Camps depreda la democracia
Francisco Camps no será el próximo presidente de la Generalitat. Se lo impedirá una o todas las resoluciones de los enredos judiciales en los que está imputado o implicado y que han sido pródigamente aireados. Por el momento se va cociendo a fuego lento en ellos, a la espera acaso de que se produzca un prodigio y el magistrado Juan Luis de la Rúa se transfigure en su indulgente juzgador o de que ese leguleyo que es Federico Trillo, letrado de plantilla del PP, le saque las castañas del fuego mediante sus sospechosas artes de birlibirloque. Pero sin tales milagrerías, y aun con la incertidumbre que conlleva la ceguera de los tribunales, nuestro molt o poco honorable debe dar por agotada su carrera política.
Los cargos penales que le conciernen son graves, como es sabido, y a ellos hay que sumar el no menos grave juicio que merece su gestión al frente del Gobierno autonómico. Una gestión y una política que han conseguido ahondar como nunca hasta ahora la división y acentuar la confrontación entre los valencianos, entre los feligreses del PP y sus opositores. En ningún otro momento desde la Transición ha sido tan partidista, parcial, arbitrario y arrogante un Gobierno que bien pudo proceder con tolerancia y magnanimidad arropado por una mayoría absoluta y en coherencia con sus proclamadas credenciales liberales. Lo bien cierto, sin embargo, es que a nuestro jefe del Consell y su cohorte les faltó tiempo para revelarse como lo que son: un hato de carcas plegado al imperio de las sotanas. Enmendar este sesgo incívico y restablecer la -digamos- normalidad democrática, que comienza por el respeto al discrepante, habrá o habría de ser uno de los objetivos prioritarios, si no el principal, de quien peche con la triste herencia del amortizado presidente.
En su simple y a menudo inflamado a la par que reiterativo discurso, Camps suele echar mano de la sinécdoque y confunde el todo con la parte, al pueblo valenciano con lo que solo es el universo electoral -aunque mayoritario- que le vota. El presidente olvida o desdeña a cuantos no son de su cuerda, obligándoles a tragar las ruedas de molino que han significado la constreñida y pintoresca docencia de la Educación para la Ciudadanía; o la cesión de los programas de sexología a la Iglesia, tan experta ella; o nos ha secuestrado con irritante desvergüenza la RTVV, impidiéndonos acceder a la TV3 -acerca de la cual estamos convocados para la tarde del próximo sábado en el lugar habitual de Valencia-; o persigue con saña franquista a Acció Cultural; o pervierte el debate parlamentario de las Cortes recurriendo la opacidad y el abuso -que no el ejercicio legítimo- de su hegemonía...
No se cierra ahí la nómina de quejas y frustraciones, sobre todo de cuantos por un instante ya lejano pensaron que irrumpía un gobernante joven y liberal, líder de una derecha valenciana renovada.
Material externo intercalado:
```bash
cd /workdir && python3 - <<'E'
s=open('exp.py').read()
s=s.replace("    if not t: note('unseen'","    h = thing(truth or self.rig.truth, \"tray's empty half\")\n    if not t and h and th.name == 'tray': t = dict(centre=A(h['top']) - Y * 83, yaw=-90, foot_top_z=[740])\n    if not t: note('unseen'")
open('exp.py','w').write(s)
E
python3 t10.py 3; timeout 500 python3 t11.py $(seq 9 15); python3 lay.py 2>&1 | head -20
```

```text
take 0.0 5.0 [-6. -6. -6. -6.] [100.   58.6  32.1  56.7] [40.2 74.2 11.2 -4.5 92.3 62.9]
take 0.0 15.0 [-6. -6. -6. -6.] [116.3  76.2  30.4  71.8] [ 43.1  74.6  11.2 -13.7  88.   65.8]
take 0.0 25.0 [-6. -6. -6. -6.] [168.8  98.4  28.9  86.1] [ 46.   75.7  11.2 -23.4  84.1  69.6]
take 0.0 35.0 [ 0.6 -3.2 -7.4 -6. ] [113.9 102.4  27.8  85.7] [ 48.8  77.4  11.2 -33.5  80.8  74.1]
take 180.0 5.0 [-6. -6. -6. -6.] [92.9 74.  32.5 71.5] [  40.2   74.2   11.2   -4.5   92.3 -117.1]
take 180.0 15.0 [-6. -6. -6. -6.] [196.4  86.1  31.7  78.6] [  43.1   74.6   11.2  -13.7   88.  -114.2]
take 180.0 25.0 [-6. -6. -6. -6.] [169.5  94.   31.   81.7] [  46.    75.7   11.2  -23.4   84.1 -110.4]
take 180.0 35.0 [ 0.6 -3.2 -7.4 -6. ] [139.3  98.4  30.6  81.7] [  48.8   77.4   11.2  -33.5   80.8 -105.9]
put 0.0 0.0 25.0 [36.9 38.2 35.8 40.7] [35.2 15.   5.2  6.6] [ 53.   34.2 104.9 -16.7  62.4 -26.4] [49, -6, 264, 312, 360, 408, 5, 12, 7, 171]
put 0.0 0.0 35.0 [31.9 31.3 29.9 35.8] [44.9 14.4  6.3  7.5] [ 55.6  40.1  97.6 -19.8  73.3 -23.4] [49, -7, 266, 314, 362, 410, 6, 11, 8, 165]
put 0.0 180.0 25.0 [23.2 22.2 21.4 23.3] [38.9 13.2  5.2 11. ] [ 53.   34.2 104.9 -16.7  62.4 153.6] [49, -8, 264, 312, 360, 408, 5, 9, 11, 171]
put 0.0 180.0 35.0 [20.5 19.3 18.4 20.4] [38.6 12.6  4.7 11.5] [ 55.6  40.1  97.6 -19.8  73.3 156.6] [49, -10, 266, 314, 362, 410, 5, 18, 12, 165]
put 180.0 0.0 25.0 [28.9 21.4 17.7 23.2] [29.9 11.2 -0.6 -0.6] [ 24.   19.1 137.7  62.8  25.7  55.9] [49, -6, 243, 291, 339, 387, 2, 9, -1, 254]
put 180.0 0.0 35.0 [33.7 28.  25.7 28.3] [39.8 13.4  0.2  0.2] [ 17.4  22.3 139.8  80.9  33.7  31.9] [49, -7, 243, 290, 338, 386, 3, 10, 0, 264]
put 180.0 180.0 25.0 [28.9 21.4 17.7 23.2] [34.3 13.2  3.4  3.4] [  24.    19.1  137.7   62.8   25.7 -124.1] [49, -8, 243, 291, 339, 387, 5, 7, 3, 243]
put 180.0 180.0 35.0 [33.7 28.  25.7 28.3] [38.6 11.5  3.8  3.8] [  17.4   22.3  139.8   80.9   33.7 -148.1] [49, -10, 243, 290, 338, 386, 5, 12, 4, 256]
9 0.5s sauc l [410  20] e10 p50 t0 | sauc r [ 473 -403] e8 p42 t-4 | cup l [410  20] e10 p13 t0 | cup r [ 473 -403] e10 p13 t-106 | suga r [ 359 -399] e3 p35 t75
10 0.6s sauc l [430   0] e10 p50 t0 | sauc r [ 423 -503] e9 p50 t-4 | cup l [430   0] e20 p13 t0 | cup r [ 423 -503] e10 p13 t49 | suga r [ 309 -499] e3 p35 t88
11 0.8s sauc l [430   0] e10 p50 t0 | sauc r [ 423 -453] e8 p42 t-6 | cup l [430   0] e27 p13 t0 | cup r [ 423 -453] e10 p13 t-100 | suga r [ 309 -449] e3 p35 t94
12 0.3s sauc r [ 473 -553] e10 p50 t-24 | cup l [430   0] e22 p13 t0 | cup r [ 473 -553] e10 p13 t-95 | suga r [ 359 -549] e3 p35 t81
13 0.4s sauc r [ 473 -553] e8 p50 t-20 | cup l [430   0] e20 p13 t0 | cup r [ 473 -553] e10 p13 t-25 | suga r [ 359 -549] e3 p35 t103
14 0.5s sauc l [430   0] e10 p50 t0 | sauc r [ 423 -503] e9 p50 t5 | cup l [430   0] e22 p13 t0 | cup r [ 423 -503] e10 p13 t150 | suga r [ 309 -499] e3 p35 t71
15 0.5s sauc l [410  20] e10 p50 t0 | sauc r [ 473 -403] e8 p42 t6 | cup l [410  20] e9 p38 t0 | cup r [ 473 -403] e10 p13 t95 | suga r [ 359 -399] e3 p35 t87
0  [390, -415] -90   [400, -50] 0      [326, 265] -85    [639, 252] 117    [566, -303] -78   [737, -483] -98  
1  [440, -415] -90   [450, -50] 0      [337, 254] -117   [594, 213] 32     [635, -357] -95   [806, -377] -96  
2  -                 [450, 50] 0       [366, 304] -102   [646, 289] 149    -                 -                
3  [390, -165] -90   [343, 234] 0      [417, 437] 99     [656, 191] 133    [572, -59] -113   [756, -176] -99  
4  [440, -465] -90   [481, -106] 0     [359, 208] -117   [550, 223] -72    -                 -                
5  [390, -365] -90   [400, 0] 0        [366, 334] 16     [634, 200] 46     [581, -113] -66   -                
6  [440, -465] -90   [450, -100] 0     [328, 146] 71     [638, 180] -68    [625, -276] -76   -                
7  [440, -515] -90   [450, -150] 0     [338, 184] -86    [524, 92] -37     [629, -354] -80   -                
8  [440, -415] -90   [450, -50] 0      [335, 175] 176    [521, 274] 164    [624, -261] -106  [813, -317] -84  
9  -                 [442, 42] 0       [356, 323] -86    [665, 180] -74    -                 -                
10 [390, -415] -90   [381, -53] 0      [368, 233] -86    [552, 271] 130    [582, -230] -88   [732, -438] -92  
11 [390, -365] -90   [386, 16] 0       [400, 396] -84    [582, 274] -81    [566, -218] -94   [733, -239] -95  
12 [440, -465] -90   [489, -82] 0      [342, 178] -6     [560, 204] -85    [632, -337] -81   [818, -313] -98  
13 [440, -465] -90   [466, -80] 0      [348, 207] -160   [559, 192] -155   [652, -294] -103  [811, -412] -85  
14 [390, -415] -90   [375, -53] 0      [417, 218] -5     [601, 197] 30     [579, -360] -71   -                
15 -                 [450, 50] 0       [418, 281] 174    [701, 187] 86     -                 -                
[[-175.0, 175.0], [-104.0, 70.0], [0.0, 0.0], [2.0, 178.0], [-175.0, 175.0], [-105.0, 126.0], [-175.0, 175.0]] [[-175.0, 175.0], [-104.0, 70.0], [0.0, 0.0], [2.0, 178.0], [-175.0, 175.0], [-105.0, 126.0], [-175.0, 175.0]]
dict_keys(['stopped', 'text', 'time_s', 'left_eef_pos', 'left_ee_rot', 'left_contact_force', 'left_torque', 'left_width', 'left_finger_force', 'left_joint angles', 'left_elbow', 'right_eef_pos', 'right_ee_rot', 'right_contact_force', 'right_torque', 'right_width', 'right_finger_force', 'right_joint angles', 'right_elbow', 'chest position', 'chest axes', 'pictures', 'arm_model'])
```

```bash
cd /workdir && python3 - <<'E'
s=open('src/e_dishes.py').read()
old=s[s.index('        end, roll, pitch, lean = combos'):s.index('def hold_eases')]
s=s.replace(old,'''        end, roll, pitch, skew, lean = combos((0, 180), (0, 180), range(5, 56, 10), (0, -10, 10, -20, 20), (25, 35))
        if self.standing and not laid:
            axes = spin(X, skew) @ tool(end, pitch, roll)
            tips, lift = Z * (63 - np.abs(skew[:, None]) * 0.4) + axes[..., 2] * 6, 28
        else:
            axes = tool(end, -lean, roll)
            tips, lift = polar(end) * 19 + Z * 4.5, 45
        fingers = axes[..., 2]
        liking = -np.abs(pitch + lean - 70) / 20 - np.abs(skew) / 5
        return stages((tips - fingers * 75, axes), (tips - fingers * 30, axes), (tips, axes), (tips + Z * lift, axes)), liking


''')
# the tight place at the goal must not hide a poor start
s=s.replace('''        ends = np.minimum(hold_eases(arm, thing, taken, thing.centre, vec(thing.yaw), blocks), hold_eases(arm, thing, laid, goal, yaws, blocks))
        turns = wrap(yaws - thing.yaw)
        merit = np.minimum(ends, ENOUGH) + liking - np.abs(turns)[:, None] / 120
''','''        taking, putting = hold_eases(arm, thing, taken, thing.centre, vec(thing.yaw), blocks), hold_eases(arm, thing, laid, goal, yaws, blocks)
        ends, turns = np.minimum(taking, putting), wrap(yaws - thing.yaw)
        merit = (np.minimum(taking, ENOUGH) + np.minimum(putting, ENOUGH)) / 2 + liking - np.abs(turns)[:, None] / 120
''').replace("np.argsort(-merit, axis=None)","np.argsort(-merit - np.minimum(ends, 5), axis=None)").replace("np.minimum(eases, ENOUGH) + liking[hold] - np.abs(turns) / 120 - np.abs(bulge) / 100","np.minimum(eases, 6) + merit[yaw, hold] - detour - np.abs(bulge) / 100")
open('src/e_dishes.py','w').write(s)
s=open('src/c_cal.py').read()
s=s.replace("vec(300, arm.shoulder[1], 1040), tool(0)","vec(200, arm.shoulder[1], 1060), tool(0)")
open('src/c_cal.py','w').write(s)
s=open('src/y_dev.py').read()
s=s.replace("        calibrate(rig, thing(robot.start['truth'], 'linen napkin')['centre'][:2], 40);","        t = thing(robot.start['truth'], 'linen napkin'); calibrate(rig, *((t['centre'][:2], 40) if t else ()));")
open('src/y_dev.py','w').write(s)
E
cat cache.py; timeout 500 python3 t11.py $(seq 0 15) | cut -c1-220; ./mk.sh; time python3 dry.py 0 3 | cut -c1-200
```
Un beato depredador de la democracia es en lo que ha venido a parar este temerario capaz de descalificar a José Luis Rodríguez Zapatero diciendo que es un "presidente sin altura ni grandeza". Es posible y opinable. Pero tal juicio no está al alcance de quien careciendo probablemente de ambos dones anda ayuno de honradez, una prenda personal que no depende de criterios, sino de pruebas, evidencias y sentencias. Pero dejemos por hoy de lado la corrupción y sus numerosos agonistas por estos pagos. Los tribunales están en ello y tanta porquería, además, no nos cabe ya en este espacio.